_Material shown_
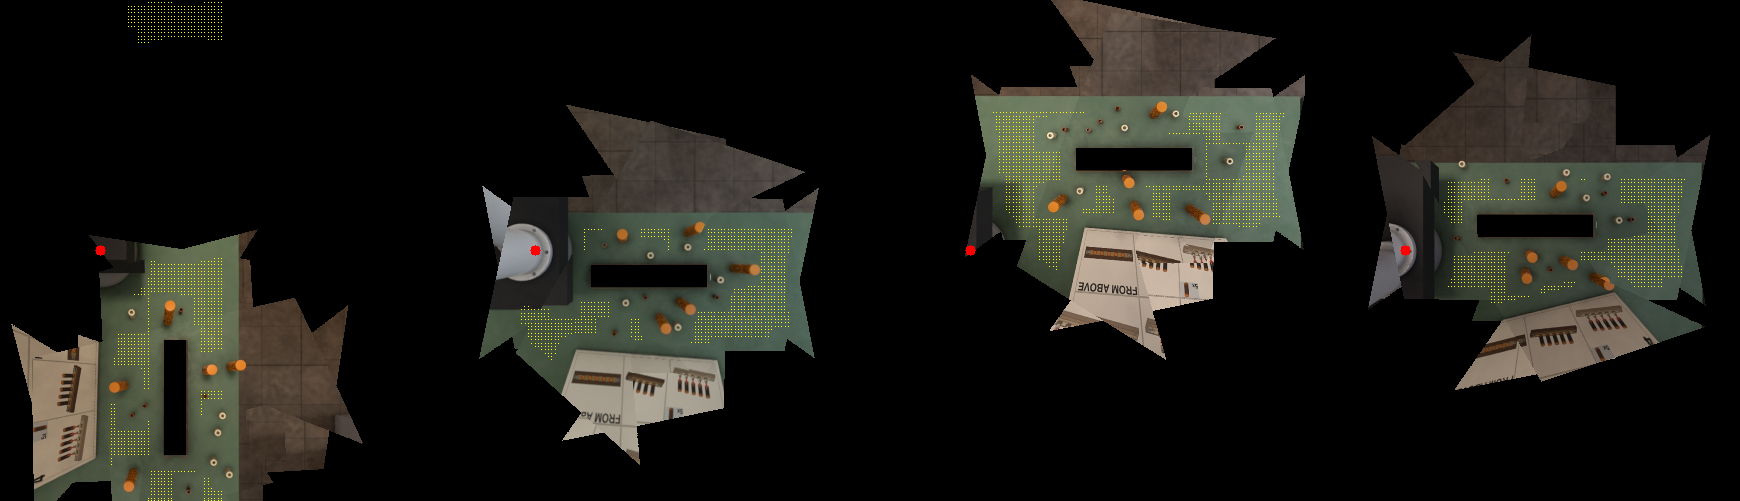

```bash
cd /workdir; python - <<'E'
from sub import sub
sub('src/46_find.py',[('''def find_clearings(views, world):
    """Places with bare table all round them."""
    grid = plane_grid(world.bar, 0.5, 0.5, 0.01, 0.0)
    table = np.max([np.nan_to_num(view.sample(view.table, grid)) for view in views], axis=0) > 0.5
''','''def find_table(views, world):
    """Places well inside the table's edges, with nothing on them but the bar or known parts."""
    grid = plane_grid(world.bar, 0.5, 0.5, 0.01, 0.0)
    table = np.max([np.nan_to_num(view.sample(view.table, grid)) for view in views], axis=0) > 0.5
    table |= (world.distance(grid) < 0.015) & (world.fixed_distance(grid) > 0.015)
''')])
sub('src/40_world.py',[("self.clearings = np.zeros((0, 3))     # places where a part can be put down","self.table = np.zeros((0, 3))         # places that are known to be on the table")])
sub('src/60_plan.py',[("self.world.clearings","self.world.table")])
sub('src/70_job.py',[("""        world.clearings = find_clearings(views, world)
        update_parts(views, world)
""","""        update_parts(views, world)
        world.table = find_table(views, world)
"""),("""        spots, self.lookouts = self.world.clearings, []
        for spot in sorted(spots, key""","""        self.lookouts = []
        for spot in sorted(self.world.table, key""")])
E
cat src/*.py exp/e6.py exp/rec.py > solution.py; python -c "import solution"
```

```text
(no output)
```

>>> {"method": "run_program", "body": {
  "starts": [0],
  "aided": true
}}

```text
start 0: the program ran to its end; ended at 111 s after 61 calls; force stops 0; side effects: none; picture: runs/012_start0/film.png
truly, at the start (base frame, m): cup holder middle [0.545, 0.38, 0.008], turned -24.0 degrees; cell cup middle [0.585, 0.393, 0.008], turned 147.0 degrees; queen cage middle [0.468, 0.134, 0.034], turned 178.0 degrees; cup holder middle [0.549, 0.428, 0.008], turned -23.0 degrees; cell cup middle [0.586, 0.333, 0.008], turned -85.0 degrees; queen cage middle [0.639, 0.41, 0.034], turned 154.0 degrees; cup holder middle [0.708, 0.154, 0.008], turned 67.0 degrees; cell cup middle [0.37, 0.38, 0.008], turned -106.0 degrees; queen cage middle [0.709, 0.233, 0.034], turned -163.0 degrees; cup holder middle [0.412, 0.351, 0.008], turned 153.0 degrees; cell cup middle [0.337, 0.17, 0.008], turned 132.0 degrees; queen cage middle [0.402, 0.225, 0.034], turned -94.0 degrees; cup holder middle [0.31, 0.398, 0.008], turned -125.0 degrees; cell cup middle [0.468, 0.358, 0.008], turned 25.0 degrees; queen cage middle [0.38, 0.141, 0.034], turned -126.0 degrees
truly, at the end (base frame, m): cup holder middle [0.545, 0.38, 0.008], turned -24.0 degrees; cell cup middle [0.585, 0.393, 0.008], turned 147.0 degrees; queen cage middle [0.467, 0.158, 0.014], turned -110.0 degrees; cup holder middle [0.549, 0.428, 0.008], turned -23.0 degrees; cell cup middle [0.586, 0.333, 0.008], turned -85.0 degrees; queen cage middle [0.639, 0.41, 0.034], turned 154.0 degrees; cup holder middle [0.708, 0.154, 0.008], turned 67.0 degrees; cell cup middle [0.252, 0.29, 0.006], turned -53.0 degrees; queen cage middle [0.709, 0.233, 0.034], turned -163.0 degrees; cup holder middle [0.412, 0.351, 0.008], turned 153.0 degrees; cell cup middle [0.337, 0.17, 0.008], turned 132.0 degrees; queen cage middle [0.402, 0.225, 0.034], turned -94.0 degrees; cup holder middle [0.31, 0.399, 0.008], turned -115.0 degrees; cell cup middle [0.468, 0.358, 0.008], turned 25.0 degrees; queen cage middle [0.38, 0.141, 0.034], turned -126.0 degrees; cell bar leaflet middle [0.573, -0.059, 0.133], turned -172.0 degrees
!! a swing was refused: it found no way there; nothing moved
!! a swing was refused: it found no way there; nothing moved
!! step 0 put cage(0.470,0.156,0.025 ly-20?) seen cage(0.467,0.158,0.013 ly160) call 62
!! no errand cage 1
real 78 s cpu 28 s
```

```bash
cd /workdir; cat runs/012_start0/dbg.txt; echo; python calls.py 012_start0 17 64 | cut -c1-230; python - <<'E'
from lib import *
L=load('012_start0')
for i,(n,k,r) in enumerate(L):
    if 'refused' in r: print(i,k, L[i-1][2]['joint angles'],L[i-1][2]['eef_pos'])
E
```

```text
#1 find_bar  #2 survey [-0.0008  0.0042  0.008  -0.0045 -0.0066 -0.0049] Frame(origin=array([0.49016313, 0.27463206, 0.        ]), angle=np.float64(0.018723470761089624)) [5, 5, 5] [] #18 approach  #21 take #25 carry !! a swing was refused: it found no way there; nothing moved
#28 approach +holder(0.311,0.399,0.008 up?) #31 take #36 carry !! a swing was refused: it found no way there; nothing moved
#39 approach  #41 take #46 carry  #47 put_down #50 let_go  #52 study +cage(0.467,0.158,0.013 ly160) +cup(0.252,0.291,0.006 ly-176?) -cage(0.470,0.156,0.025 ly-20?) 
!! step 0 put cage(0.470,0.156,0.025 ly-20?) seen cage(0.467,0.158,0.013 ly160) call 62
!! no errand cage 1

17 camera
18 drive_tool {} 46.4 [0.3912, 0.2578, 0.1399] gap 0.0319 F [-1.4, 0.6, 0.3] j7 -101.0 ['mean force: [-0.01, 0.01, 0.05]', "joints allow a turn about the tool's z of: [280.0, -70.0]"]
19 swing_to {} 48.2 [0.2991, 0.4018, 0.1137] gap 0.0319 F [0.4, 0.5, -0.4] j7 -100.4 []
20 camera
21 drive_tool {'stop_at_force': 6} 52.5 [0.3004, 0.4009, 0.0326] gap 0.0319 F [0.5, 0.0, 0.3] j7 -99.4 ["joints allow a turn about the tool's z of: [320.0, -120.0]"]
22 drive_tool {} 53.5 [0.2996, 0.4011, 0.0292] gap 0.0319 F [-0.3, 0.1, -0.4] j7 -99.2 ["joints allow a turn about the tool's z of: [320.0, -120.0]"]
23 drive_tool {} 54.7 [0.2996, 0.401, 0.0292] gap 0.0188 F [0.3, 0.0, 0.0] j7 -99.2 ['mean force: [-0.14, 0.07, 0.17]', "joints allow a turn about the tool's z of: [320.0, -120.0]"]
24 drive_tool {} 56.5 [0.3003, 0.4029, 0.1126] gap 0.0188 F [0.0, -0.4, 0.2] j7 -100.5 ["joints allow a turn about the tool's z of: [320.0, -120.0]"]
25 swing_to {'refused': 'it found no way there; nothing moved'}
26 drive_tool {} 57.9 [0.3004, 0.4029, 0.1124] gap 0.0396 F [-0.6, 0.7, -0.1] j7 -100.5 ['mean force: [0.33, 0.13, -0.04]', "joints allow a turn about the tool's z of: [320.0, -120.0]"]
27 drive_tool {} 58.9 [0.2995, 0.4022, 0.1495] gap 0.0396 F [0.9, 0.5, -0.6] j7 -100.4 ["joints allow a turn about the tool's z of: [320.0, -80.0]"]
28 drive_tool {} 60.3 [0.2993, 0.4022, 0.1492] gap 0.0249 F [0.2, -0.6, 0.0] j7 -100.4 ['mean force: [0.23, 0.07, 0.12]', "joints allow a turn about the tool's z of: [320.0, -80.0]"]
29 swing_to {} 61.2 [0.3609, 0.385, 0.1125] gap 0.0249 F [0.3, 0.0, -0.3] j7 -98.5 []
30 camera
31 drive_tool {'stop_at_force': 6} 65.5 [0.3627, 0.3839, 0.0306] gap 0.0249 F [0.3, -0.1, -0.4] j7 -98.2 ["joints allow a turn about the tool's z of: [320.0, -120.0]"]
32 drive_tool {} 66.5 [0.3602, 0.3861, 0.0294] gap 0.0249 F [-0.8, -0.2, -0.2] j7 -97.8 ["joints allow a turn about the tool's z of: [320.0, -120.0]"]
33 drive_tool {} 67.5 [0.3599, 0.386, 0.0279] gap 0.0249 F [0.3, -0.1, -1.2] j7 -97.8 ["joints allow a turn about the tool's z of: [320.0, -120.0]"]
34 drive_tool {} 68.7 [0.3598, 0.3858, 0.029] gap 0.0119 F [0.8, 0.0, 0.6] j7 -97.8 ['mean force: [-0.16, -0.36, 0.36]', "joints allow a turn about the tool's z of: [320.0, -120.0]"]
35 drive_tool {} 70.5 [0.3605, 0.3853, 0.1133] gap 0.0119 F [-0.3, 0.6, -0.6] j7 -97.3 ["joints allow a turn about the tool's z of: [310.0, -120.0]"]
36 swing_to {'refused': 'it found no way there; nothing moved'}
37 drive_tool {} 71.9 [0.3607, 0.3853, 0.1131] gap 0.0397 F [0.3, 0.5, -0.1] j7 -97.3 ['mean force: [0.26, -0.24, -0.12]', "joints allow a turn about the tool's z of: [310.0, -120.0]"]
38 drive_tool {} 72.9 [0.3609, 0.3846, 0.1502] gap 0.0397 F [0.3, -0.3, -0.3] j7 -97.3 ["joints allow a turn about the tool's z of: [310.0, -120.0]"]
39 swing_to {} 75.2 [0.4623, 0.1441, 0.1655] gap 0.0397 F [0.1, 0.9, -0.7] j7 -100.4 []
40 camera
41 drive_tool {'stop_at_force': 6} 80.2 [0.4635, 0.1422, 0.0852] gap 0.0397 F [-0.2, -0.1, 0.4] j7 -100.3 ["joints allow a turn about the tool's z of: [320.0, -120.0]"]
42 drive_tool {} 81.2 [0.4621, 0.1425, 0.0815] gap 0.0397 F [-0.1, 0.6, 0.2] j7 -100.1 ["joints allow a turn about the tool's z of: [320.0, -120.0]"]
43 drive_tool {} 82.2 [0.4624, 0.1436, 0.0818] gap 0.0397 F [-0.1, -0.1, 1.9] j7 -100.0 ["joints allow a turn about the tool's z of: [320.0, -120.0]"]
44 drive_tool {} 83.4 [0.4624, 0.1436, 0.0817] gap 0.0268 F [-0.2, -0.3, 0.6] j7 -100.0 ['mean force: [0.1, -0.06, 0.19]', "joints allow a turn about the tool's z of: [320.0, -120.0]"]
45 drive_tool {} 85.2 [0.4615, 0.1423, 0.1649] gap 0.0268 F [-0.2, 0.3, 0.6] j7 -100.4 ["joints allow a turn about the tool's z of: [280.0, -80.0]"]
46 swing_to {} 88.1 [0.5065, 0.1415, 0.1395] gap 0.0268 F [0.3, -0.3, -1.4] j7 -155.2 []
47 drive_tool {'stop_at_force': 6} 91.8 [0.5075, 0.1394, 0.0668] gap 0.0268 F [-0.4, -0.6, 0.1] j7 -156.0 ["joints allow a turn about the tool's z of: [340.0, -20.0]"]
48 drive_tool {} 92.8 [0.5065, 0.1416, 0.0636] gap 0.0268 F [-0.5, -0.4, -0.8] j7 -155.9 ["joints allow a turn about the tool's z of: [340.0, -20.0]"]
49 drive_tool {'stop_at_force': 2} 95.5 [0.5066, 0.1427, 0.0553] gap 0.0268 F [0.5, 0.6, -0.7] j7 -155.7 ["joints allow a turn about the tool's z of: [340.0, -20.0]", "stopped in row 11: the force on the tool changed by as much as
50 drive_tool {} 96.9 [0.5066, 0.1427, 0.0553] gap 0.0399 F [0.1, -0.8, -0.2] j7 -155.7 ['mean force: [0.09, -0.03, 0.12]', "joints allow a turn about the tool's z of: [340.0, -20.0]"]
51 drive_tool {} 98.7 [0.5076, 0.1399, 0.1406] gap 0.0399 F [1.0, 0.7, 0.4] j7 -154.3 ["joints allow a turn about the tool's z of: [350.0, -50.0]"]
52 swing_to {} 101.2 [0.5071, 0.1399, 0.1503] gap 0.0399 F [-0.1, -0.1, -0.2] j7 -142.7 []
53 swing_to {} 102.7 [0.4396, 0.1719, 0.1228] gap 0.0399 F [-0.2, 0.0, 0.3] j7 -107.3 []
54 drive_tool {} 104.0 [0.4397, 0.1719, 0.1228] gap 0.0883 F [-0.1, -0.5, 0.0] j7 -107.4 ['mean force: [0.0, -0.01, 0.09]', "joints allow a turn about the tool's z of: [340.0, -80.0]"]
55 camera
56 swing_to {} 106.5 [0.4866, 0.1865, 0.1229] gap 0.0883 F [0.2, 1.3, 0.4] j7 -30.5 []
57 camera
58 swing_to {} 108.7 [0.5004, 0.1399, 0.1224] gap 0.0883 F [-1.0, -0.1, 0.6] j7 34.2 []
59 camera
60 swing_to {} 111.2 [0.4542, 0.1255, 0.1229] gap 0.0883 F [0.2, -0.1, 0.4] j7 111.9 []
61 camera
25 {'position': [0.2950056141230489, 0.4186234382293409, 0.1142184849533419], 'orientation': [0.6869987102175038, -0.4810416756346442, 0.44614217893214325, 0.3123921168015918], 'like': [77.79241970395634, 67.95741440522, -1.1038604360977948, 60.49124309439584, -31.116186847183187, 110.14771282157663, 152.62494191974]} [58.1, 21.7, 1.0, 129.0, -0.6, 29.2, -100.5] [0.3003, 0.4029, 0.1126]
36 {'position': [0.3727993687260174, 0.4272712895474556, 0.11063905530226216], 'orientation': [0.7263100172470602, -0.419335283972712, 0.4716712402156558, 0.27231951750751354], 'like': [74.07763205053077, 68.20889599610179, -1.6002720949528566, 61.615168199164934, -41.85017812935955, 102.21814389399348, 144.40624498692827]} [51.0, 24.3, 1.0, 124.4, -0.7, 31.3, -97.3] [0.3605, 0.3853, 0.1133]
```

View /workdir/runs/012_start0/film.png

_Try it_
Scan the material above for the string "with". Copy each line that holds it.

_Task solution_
    """Places with bare table all round them."""
    """Places well inside the table's edges, with nothing on them but the bar or known parts."""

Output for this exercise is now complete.